Form 8-K

 

 

UNITED STATES

SECURITIES AND EXCHANGE COMMISSION

WASHINGTON, D.C. 20549

 

 

FORM 8-K

 

 

CURRENT REPORT

Pursuant to Section 13 or 15(d) of the Securities Exchange Act of 1934

Date of Report (Date of earliest event reported): November 29, 2012

 

 

NASB FINANCIAL, INC.

(Exact Name of Registrant as Specified in its Charter)

 

 

 

Missouri   0-24033   43-1805201

(State or Other Jurisdiction

of Incorporation or Organization)

 

(Commission

File Number)

 

(I.R.S. Employer

Identification No.)

12498 South 71 Highway, Grandview, Missouri 64030

(Address of Principal Executive Offices) (Zip Code)

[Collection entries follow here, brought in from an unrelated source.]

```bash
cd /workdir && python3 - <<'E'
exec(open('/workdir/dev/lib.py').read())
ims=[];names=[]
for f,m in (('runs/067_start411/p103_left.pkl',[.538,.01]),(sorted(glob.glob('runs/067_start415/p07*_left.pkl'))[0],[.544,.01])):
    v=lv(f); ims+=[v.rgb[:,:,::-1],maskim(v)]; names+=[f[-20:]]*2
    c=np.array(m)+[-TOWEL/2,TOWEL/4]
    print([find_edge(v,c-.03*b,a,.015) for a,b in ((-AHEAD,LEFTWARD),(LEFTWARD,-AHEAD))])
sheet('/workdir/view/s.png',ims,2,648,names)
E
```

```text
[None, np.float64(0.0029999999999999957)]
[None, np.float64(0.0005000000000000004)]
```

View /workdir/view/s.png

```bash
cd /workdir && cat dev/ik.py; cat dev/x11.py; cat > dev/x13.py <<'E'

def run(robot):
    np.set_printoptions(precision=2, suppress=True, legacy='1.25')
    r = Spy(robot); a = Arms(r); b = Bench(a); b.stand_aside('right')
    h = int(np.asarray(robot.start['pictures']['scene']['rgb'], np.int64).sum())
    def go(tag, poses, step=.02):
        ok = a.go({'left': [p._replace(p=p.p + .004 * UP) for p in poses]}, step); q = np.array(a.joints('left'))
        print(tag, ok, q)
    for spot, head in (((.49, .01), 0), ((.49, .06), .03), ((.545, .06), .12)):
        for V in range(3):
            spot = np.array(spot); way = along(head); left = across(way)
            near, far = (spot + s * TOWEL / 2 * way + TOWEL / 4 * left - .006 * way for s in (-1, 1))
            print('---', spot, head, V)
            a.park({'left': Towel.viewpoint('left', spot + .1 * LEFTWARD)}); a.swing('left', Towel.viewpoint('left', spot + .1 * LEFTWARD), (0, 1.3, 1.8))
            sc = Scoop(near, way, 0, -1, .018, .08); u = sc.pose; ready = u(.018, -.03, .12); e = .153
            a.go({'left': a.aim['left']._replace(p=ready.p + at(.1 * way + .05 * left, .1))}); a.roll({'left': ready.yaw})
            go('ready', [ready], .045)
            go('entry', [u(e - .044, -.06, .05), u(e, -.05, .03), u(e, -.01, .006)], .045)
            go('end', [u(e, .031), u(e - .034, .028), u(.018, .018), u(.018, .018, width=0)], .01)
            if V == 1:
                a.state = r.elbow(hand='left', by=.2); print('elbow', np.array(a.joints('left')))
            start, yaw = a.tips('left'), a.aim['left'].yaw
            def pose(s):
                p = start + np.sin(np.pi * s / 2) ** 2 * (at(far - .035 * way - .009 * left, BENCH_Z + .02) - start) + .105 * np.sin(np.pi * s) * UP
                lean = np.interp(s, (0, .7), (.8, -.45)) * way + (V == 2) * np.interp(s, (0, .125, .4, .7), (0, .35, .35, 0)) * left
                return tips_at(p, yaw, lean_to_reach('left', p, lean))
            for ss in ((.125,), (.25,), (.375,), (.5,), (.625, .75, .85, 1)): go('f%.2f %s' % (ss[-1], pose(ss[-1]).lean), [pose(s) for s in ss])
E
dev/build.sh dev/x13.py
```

Registrant’s telephone number, including area code: (816) 765-2200

(Former name or former address, if changed since last report)

 

 

Check the appropriate box below if the Form 8-K filing is intended to simultaneously satisfy the filing obligation of the registrant under any of the following provisions:

 

¨ Written communications pursuant to Rule 425 under the Securities Act (17 CFR 230.425)

 

¨ Soliciting material pursuant to Rule 14a-12 under the Exchange Act (17 CFR 240.14d-2(b))

 

¨ Pre-commencement communications pursuant to Rule 14d-2(b) under the Exchange Act (17 CFR 240.14d-2(b))

 

¨ Pre-commencement communications pursuant to Rule 13e-4(c) under the Exchange Act (17 CFR 240.13e-4(c))

 

 

 


Item 1.01 Entry into a Material Definitive Agreement

On November 29, 2012, the Board of Directors (the “Board”) of NASB Financial, Inc. (the “Company”) signed a Written Agreement (the “Agreement”) with the Federal Reserve Bank of Kansas City (the “Reserve Bank”), the Company’s primary regulator, effective as of that date. This agreement replaces and terminates the previous agreement the Company had entered with the Office of Thrift Supervision, the Company’s previous federal regulator, which was subsequently assigned to the Reserve Bank.

The Agreement restricts the payment of dividends or other capital distributions by the Company, restricts the Company’s ability to incur, increase, or guarantee any debt, and restricts the Company’s ability to purchase or redeem any of its stock, without prior written approval of the Reserve Bank. The Agreement also restricts the Company and its wholly-owned statutory trust, NASB Preferred Trust I, from making distributions of interest, principal, or other sums on subordinated debentures or trust preferred securities. The Company has been complying with all provisions of the Agreement, prior to its adoption.

The Agreement will remain in effect until terminated, modified or suspended by the Reserve Bank. The Bank’s management and Board of Directors have expressed their full intention and ability to continue to comply with all parts of the Agreement.

The foregoing summary description of the material provisions of the Agreement is qualified in its entirety by reference to the full text of the Written Agreement, a copy of which is attached hereto as Exhibit 10.1 and incorporated herein by reference.

 

Item 9.01 Financial Statements; Exhibits.

(d) Exhibits.

 

10.1    Written Agreement dated as of November 29, 2012, between the Board of Directors of NASB Financial, Inc. and the Federal Reserve Bank of Kansas City.


SIGNATURES

Pursuant to the requirements of the Securities Exchange Act of 1934, the Company has duly caused this report to be signed on its behalf by the undersigned hereunto duly authorized.

 

Dated: December 4, 2012   NASB FINANCIAL, INC.